Daniel Defoe

Daniel Defoe (dĬfō´), 1660?–1731, English writer, b. London.

Early Life and Works

The son of a London butcher, and educated at a Dissenters' academy, he was typical of the new kind of man reaching prominence in England in the 18th cent.—self-reliant, industrious, possessing a strong notion of personal and moral responsibility. Although intended for the Presbyterian ministry, he had by 1683 set himself up as a merchant dealing in many different commodities. In spite of his own considerable savings and his wife's dowry, Defoe went bankrupt in 1692. Although he paid his creditors, he was never entirely free from debt again.

Defoe's first important publication was An Essay upon Projects (1698), but it was not until the poem The True-born Englishman (1701), a defense of William III from his attackers, that he received any real fame. An ill-timed satire early in Queen Anne's reign, The Shortest Way with Dissenters (1702), an ironic defense of High Church animosity against nonconformists, resulted in Defoe's being imprisoned. He was rescued by Robert Harley and subsequently served the statesman as a political agent.

Defoe has been called the father of modern journalism; during his lifetime he was associated with 26 periodicals. From 1704 to 1713 he published and wrote a Review, a miscellaneous journal concerned with the affairs of Europe; this was an incredibly ambitious undertaking for one man.

Defoe the Novelist

He was nearly sixty when he turned to writing novels. In 1719 he published his famous Life and Strange Surprising Adventures of Robinson Crusoe, followed by two less engrossing sequels. Based in part on the experiences of Alexander Selkirk, Robinson Crusoe describes the daily life of a man marooned on a desert island. Although there are exciting episodes in the novel—Crusoe rescuing his man Friday from cannibals—its main interest derives from the way in which Crusoe overcomes the extraordinary difficulties of life on the island while preserving his human integrity. Robinson Crusoe is considered by some critics to be the first true novel in English.

Defoe's great novels were not published under his name but as authentic memoirs, with the intention of gulling his readers into thinking his fictions true. Two excellent examples of his semihistorical recreations are the picaresque adventure Moll Flanders (1722), the story of a London prostitute and thief, and an account of the 1665 great plague in London entitled A Journal of the Plague Year (1722).
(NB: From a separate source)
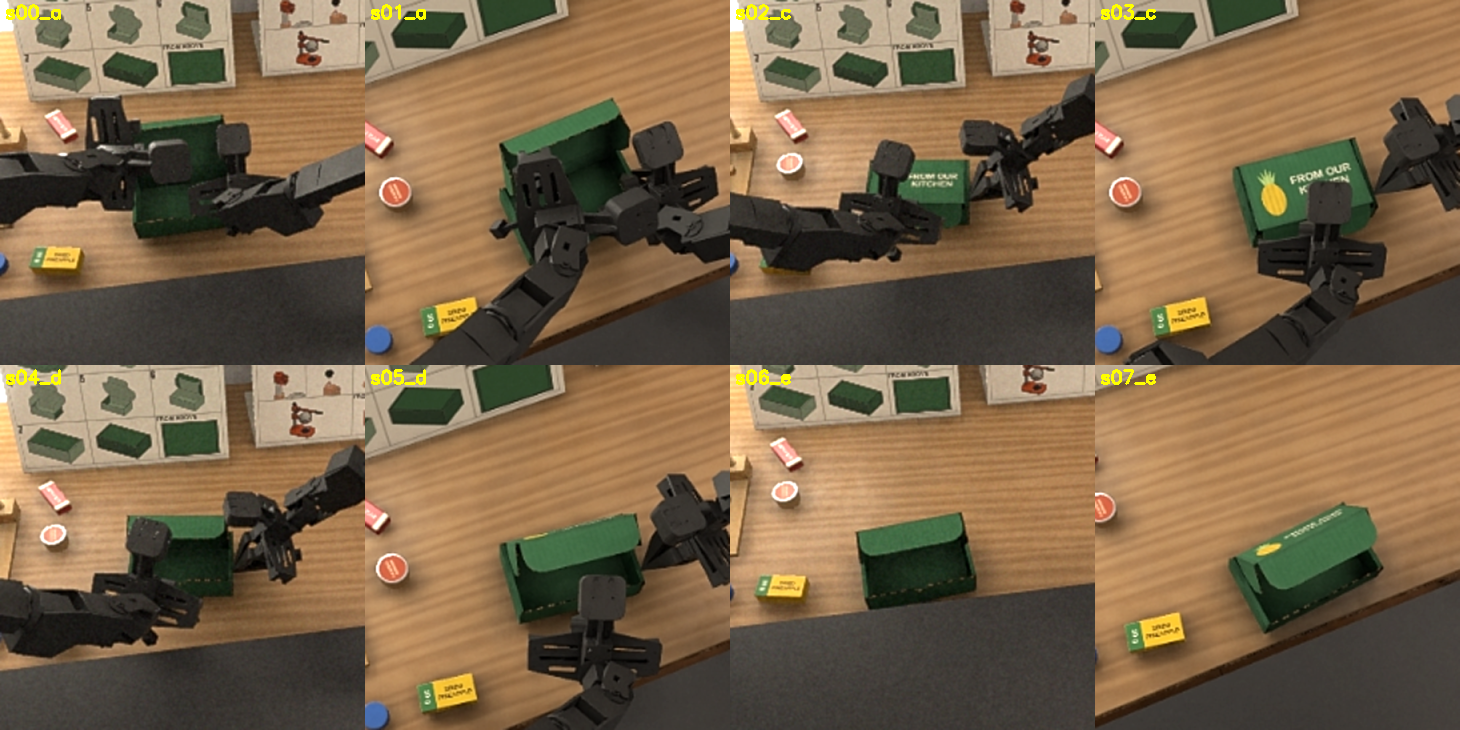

Defoe's writing is always straightforward and vivid, with an astonishing concern for circumstantial detail. His other major works include Captain Singleton (1720), Colonel Jack (1722), Roxana (1724), and A Tour through the Whole Island of Great Britain (1724–27). In 1724 A General History of the Pyrates by a Captain Charles Johnson was published; it was not until 200 years later that Defoe was discovered to be the true author of the work (see edition by Manuel Schonhorn, 1972).

Bibliography

See Defoe's letters, ed. by G. H. Healey (1955); biographies by J. R. Sutherland (2d ed. 1950), J. R. Moore (1958), and J. Richetti (1987); studies by G. H. Starr (1965 and 1971), J. R. Sutherland (1971), P. Rogers, ed. (1972), L. A. Curtis (1984), and P. R. Backscheider (1986).

The Columbia Encyclopedia, 6th ed. Copyright© 2014, The Columbia University Press.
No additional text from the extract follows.